Central and Eastern European territories that the Soviet army liberated from Germany were added to the Eastern Bloc, pursuant to the Percentages agreement between Churchill and Stalin. The Soviet Union converted the territories it occupied into satellite states, such as:
The Soviet-style regimes that arose in the Bloc not only reproduced Soviet command economy, but also adopted the brutal methods employed by Joseph Stalin and the Soviet secret police in order to suppress both real and potential opposition. In Asia, the Red Army had overrun Manchuria in the last month of the war, and it went on to occupy the large swathe of Korean territory located north of the 38th parallel.
As part of consolidating Stalin's control over the Eastern Bloc, the People's Commissariat for Internal Affairs (NKVD), led by Lavrentiy Beria, supervised the establishment of Soviet-style secret police systems in the Bloc that were supposed to crush anti-communist resistance. When the slightest stirrings of independence emerged in the Bloc, Stalin's strategy matched that of dealing with domestic pre-war rivals: they were removed from power, put on trial, imprisoned, and in several instances, executed.

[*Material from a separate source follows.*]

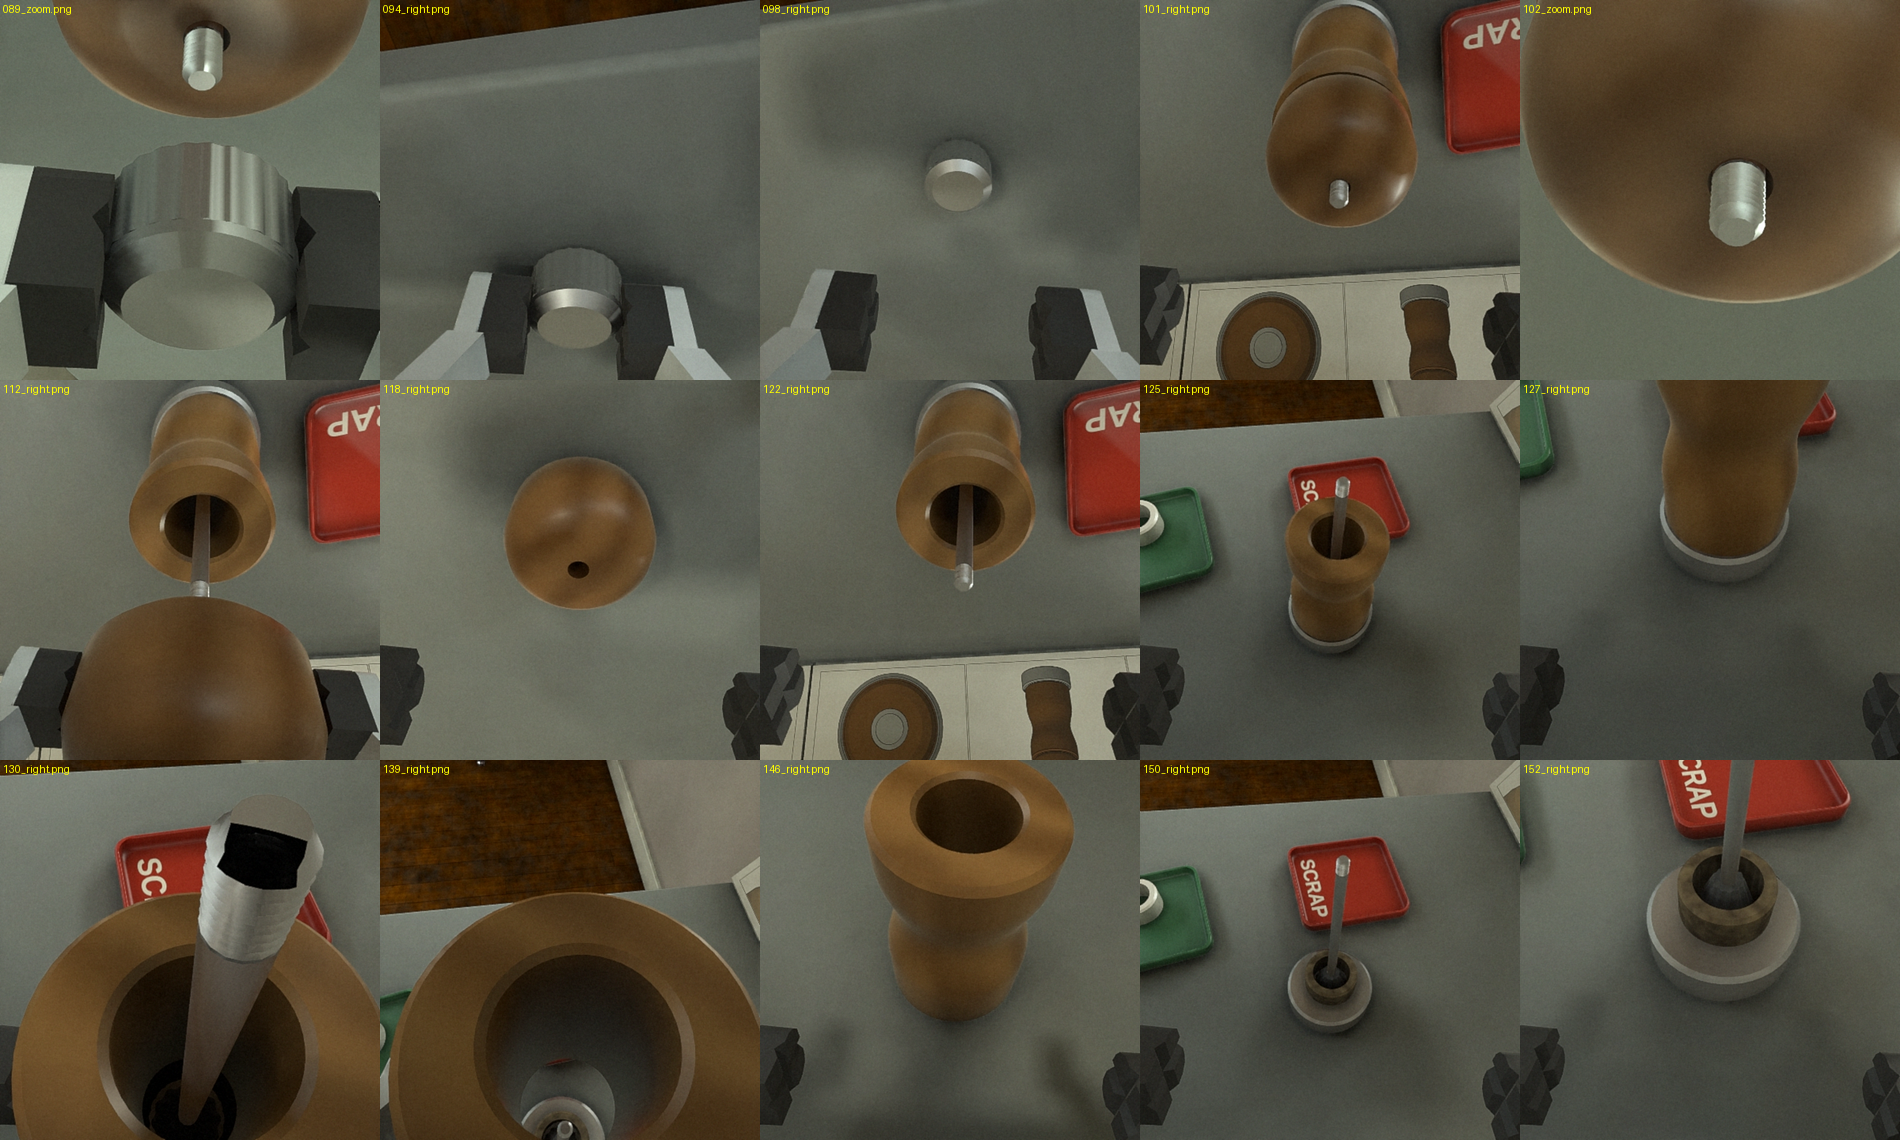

British Prime Minister Winston Churchill was concerned that, given the enormous size of Soviet forces deployed in Europe at the end of the war, and the perception that Soviet leader Joseph Stalin was unreliable, there existed a Soviet threat to Western Europe. After World War II, US officials guided Western European leaders in establishing their own secret security force to prevent subversion in the Western bloc, which evolved into Operation Gladio.